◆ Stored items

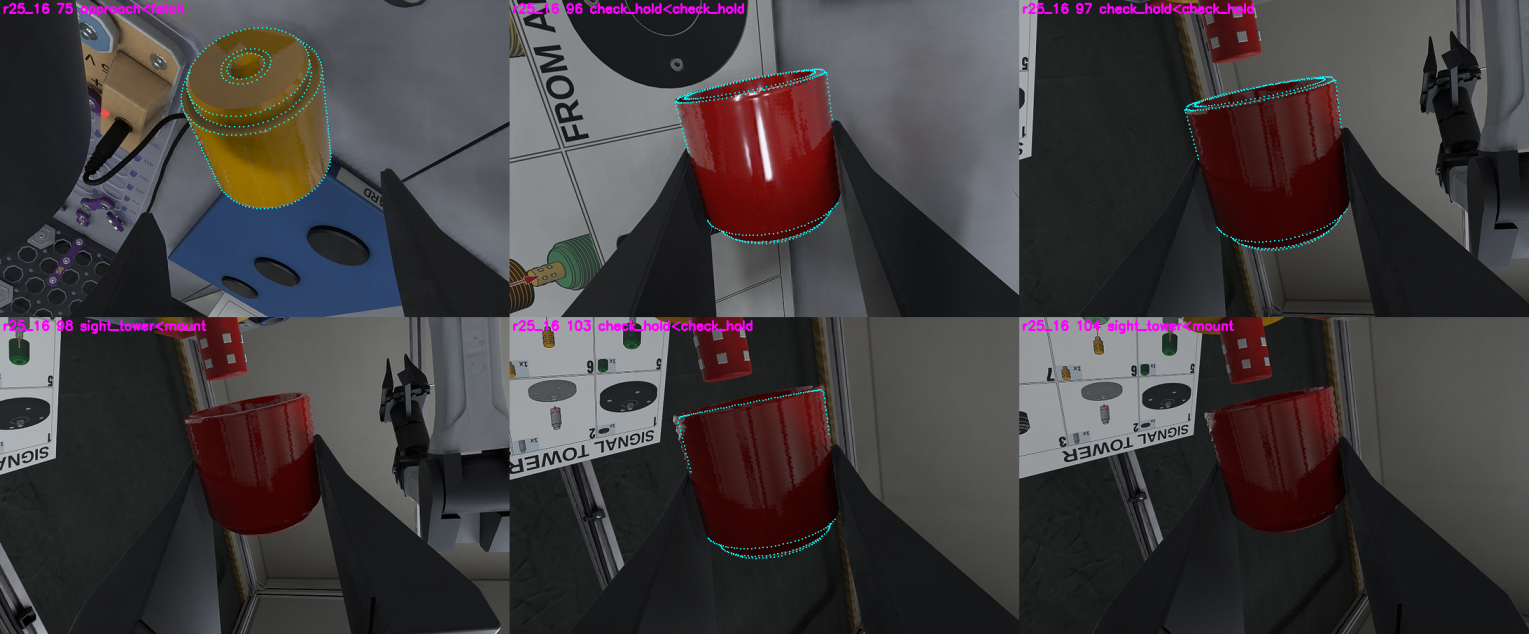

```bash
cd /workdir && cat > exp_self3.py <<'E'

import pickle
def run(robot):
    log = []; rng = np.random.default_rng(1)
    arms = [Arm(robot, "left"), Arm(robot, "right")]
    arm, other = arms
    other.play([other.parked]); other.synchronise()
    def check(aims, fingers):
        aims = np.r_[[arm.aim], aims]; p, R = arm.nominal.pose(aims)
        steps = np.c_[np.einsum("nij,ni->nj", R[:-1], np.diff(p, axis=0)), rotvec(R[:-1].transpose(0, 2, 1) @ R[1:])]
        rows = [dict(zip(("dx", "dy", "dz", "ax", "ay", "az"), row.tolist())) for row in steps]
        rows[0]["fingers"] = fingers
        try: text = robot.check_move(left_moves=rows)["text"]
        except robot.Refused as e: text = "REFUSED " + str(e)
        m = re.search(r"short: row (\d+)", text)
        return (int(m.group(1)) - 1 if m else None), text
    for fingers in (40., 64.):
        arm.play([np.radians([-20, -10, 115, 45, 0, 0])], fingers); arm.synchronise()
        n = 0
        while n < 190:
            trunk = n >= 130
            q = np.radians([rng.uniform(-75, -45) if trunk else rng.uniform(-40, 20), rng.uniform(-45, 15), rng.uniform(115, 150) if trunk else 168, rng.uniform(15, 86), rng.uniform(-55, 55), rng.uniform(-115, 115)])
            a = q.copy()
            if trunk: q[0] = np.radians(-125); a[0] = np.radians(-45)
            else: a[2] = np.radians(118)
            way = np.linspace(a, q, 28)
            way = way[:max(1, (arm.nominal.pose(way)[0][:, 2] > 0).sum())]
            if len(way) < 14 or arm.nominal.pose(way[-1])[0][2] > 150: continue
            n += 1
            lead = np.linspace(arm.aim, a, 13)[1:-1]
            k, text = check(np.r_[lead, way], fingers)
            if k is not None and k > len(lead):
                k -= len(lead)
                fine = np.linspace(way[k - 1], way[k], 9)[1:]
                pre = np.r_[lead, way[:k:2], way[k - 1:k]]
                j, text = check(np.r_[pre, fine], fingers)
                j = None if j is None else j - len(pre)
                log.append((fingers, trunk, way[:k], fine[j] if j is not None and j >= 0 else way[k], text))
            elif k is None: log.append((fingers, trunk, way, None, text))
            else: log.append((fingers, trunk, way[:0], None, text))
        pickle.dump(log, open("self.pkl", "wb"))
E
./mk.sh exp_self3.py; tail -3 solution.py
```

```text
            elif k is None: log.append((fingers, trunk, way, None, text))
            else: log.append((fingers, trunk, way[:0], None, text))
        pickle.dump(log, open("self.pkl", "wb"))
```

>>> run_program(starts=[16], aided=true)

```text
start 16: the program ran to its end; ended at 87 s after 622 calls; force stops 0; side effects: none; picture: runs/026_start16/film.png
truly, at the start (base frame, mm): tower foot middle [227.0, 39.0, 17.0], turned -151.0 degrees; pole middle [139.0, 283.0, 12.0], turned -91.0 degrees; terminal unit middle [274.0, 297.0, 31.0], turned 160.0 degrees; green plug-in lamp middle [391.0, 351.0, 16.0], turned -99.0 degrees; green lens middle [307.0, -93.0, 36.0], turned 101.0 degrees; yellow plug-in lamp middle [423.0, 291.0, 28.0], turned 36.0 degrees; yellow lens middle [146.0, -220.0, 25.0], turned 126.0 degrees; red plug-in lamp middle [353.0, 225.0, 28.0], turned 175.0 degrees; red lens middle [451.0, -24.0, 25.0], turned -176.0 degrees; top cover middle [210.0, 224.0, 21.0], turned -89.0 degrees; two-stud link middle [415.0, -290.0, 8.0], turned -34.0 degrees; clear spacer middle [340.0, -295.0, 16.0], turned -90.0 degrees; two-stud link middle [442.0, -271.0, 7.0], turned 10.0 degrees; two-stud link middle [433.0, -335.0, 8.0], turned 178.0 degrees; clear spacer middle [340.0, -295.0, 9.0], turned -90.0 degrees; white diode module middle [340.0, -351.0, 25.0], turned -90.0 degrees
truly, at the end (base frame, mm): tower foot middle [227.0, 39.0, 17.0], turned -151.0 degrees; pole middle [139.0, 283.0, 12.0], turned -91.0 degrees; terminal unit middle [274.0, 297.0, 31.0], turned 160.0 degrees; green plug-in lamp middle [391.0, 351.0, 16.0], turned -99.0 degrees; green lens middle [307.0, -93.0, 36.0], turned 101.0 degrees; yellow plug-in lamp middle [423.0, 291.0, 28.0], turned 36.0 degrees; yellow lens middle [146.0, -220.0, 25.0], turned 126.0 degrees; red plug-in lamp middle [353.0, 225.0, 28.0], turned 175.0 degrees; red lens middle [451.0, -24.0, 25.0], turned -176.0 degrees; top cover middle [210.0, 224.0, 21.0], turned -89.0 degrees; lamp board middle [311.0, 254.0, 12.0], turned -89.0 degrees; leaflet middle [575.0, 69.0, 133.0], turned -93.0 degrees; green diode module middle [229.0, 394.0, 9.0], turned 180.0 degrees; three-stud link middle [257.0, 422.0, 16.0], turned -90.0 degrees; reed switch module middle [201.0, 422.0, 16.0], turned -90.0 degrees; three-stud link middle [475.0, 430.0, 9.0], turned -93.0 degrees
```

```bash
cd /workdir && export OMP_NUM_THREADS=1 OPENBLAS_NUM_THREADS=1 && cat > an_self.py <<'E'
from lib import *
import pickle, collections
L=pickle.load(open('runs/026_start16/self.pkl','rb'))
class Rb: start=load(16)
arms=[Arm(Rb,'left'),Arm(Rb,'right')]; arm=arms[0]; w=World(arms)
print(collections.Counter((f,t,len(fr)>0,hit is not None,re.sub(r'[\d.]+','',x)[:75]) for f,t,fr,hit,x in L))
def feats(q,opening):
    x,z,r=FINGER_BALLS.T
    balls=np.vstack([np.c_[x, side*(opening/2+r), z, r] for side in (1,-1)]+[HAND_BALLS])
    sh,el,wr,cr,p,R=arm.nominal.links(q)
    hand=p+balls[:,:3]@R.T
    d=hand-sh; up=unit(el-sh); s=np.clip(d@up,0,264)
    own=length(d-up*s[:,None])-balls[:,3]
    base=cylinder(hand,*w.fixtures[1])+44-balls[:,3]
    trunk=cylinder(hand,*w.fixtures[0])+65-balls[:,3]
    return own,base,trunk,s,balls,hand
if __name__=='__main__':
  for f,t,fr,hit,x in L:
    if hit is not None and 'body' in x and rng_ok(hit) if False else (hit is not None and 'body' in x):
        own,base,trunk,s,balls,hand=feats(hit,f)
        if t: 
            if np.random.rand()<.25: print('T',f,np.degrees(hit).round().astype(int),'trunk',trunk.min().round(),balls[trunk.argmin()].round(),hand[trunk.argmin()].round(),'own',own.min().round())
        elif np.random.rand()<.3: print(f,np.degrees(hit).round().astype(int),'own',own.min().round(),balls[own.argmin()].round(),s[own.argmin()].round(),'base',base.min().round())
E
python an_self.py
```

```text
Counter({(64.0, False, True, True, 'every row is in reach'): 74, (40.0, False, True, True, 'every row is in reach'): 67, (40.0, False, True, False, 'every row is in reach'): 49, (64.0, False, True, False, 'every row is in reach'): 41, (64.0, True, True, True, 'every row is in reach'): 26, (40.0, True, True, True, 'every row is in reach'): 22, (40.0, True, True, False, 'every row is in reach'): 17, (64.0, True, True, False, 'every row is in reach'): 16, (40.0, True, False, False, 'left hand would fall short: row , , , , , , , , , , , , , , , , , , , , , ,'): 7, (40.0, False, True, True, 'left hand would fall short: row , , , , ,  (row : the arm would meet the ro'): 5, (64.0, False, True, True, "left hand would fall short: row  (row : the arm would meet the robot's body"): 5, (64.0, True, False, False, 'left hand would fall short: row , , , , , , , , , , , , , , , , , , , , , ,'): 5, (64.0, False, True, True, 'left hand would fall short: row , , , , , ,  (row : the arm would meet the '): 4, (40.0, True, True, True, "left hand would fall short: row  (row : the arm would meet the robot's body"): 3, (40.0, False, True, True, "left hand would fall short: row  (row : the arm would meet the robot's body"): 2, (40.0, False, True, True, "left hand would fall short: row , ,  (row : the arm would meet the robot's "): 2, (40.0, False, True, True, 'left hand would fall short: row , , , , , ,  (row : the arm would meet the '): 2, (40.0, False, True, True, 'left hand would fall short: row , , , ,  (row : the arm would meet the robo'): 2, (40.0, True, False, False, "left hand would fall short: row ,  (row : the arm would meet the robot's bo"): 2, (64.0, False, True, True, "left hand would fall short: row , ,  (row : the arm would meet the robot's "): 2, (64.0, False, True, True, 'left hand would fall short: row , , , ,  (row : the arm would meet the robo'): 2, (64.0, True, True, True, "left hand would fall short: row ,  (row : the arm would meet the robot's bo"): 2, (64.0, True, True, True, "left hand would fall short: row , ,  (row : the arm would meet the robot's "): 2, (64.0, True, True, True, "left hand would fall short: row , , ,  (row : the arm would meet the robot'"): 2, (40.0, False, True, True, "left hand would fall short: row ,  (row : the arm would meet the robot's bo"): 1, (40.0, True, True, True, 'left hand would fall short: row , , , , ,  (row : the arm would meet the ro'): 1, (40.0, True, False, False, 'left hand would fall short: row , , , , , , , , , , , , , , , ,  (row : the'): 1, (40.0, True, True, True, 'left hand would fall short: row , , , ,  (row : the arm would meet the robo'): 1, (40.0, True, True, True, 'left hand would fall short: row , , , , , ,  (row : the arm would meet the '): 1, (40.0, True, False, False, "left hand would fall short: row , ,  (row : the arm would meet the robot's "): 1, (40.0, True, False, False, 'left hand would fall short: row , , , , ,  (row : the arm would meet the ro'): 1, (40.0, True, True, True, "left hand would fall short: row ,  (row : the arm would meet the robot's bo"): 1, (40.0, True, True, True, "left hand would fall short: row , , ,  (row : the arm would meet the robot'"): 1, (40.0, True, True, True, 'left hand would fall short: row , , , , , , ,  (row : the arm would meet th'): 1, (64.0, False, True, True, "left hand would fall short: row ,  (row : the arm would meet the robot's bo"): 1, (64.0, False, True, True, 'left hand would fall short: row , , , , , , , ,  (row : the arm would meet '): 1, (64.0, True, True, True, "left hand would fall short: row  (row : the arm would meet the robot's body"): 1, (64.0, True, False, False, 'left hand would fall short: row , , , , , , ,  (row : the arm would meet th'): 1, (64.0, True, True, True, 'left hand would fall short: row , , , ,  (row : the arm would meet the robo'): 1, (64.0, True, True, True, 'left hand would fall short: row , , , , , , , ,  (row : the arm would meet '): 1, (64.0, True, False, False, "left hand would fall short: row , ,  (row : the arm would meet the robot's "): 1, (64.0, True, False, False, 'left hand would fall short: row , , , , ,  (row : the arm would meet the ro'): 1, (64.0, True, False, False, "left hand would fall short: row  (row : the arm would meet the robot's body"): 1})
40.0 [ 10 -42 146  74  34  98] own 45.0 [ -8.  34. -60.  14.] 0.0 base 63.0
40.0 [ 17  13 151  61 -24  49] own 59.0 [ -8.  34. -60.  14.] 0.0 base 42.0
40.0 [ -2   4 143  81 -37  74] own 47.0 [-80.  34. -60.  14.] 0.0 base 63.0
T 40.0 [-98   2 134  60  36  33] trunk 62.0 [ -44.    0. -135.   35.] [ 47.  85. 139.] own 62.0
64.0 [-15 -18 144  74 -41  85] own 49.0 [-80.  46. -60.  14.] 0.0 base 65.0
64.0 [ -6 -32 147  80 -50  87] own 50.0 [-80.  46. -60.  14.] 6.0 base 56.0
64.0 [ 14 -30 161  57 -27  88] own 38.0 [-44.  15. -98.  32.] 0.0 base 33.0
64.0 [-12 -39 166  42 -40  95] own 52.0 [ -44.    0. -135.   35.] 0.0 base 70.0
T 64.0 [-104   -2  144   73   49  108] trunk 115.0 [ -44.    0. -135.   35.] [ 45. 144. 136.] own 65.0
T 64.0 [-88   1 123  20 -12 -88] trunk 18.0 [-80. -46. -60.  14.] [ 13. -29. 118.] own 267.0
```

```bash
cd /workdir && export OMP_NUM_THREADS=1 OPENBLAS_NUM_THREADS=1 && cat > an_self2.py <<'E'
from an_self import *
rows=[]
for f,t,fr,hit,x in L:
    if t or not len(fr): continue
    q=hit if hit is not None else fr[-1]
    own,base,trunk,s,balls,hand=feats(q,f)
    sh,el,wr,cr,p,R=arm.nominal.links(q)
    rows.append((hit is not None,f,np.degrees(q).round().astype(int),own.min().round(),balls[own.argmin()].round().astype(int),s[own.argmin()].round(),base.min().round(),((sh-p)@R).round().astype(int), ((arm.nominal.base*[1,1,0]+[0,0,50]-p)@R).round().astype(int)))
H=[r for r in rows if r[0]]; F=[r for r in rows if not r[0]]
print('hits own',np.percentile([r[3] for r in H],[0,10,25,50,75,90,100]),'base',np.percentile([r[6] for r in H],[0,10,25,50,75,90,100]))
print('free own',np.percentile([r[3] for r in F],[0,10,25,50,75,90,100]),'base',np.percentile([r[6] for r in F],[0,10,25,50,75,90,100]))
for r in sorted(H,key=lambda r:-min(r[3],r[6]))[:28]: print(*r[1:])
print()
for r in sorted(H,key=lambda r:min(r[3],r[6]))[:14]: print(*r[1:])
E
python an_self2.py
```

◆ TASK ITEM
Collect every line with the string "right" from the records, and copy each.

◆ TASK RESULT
    arms = [Arm(robot, "left"), Arm(robot, "right")]
arms=[Arm(Rb,'left'),Arm(Rb,'right')]; arm=arms[0]; w=World(arms)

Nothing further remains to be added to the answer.